If an individual with a felony record cannot successfully apply for a pardon or vacated conviction, they may want to explore whether they can obtain a “certificate of relief from disability” or a “certificate of good conduct.” Essentially, executive branch agencies in certain states (eg, New York, Illinois) issue such certificates to qualified ex-offenders to “create a presumption of rehabilitation with respect to the offense or offenses specified therein.” See NY Correct. Law § 753. An employer or licensing agency of the issuing state is then required by law to “consider” the applicant’s certificate in making a hiring or licensing decision. See NY Correct. Law § 753(2). Accordingly, such a certificate can significantly increase an objectively rehabilitated ex-offender’s chances of obtaining employment and/or obtaining a professional license (eg, a barber’s license).

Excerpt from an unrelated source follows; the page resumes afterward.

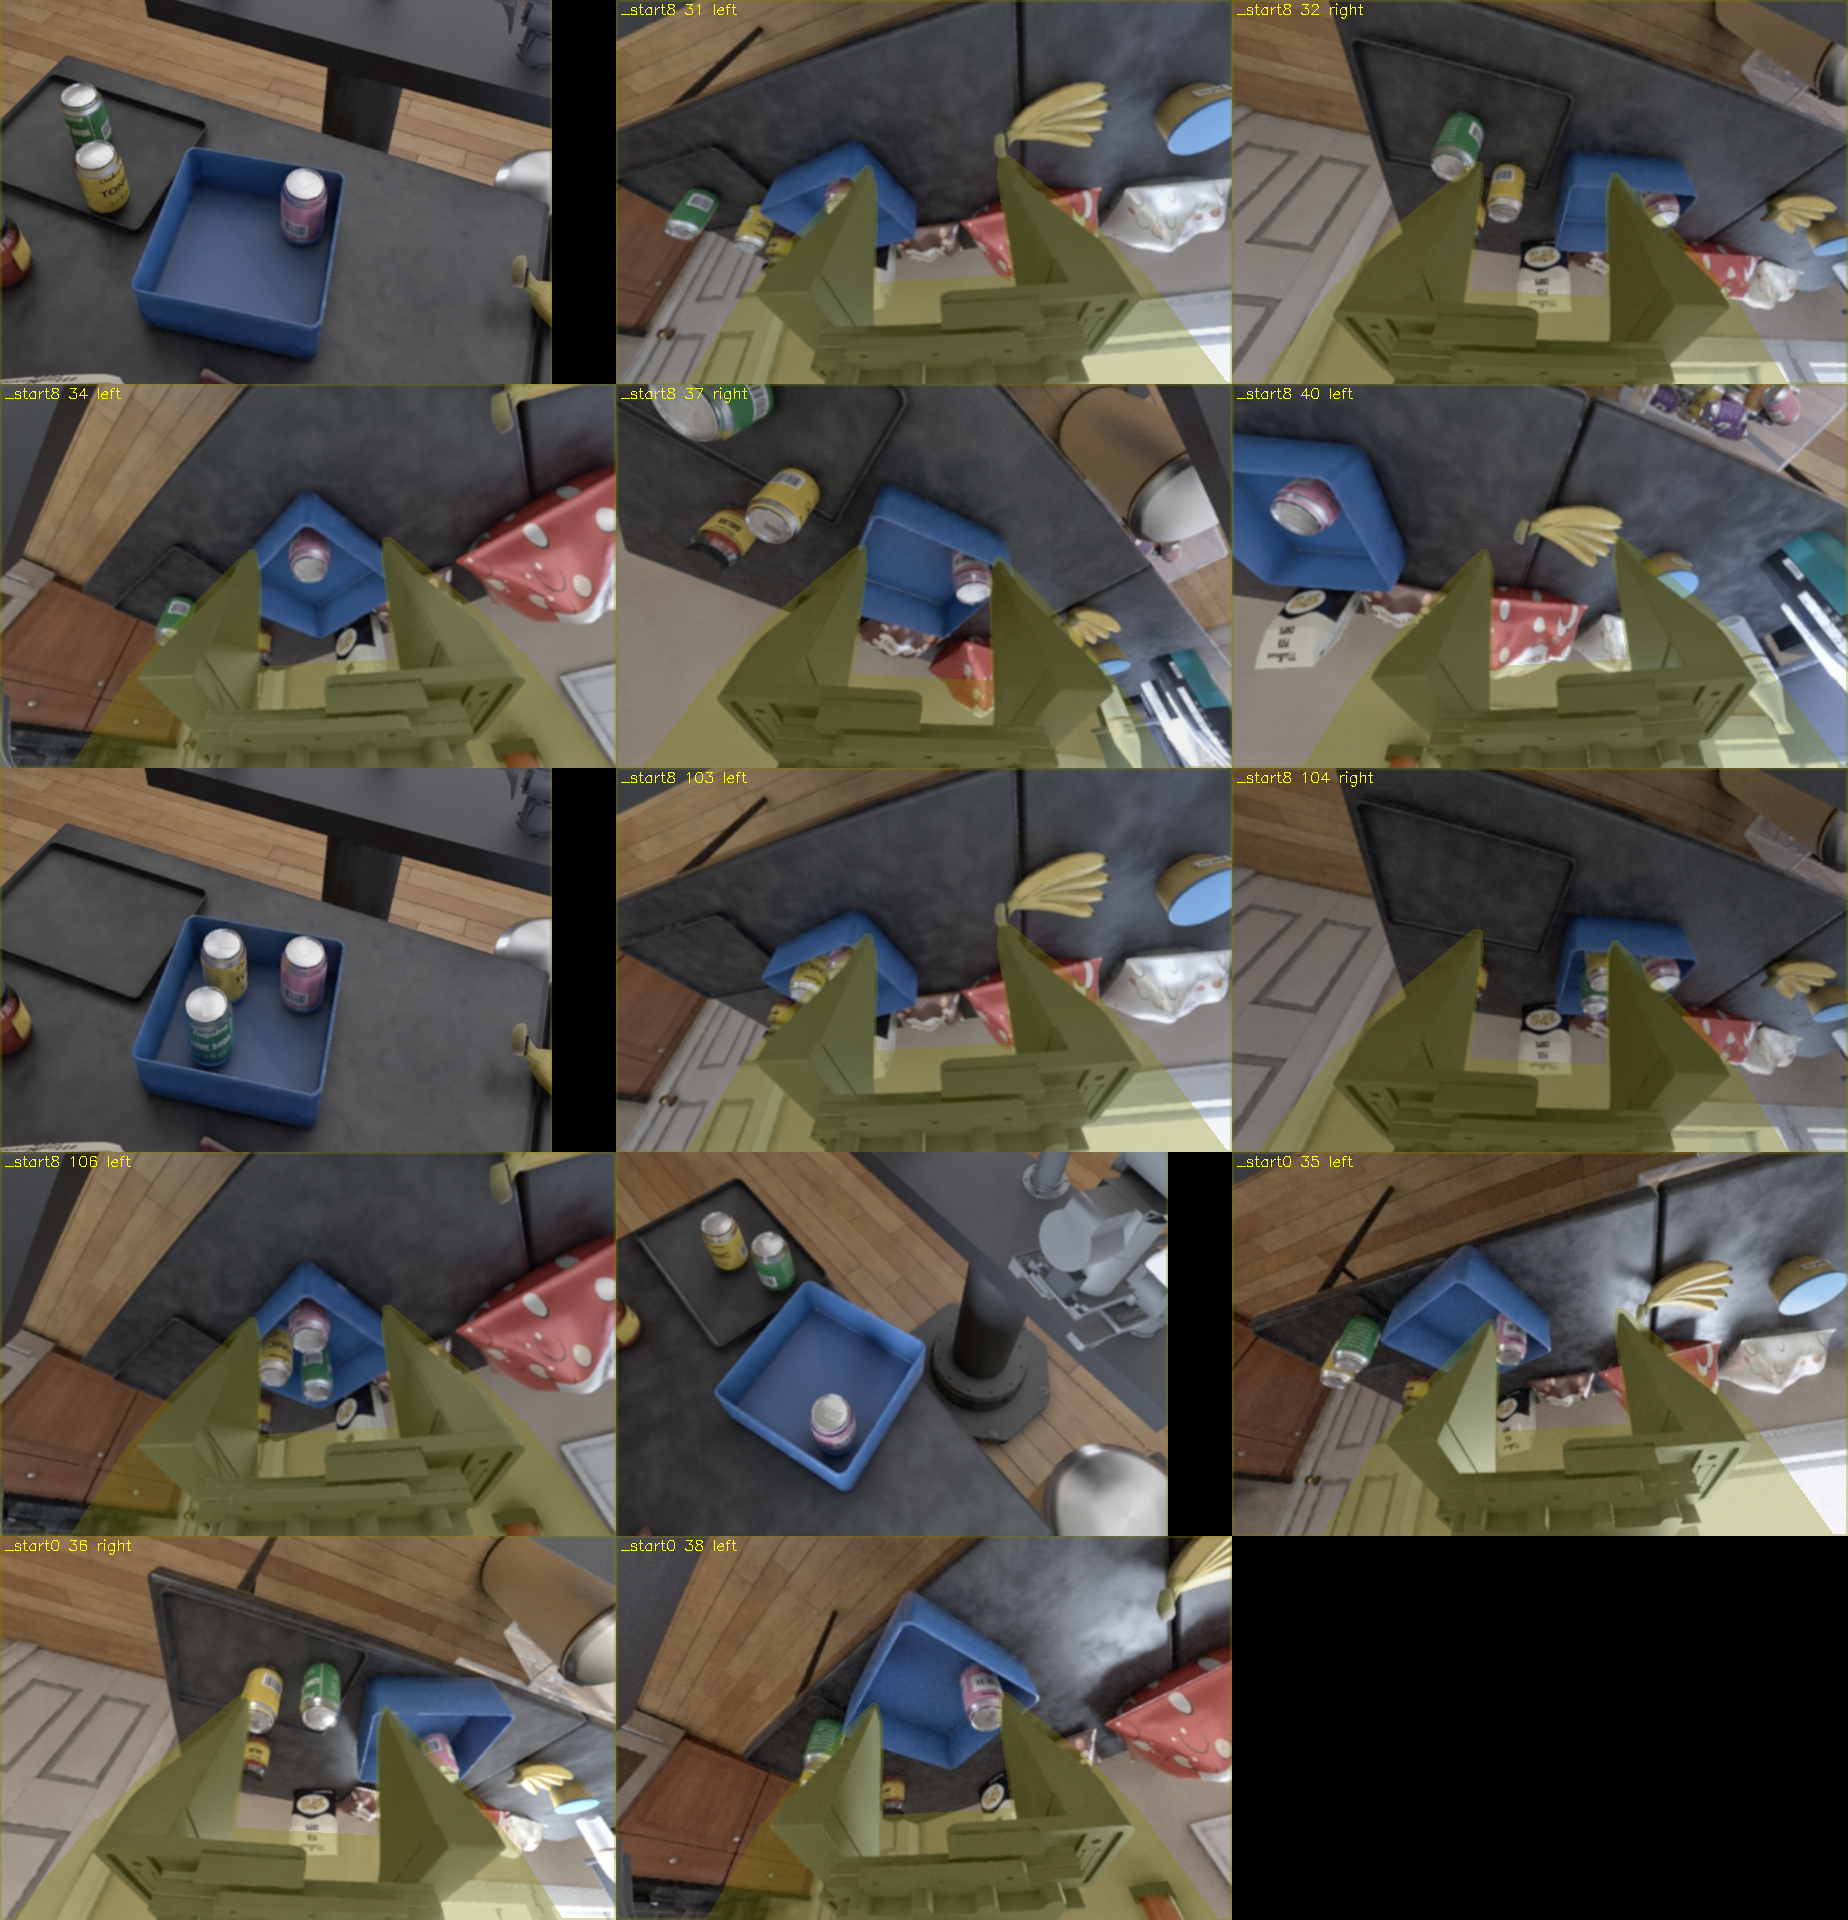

In short, if you have a criminal record of any kind, then you will want to explore any and all avenues to remove the existence of your record or minimize the record’s impact on your employment options. Those with misdemeanor “juvenile indiscretion” charges or convictions on their record should find the process of cleaning their record relatively simple, if not easy. For those of you with more serious criminal records, this path may be more arduous, but potentially doable. Given that many employers can and do indiscriminately discriminate against ex-offenders regardless of their underlying criminal disposition and manifest rehabilitation, these post-sentence steps can only help improve their employment prospects.

Similarly, if you have encountered other difficulties in the workplace, you can also effectively seek your remedy. You don’t have to endure abuse in silence. You have rights!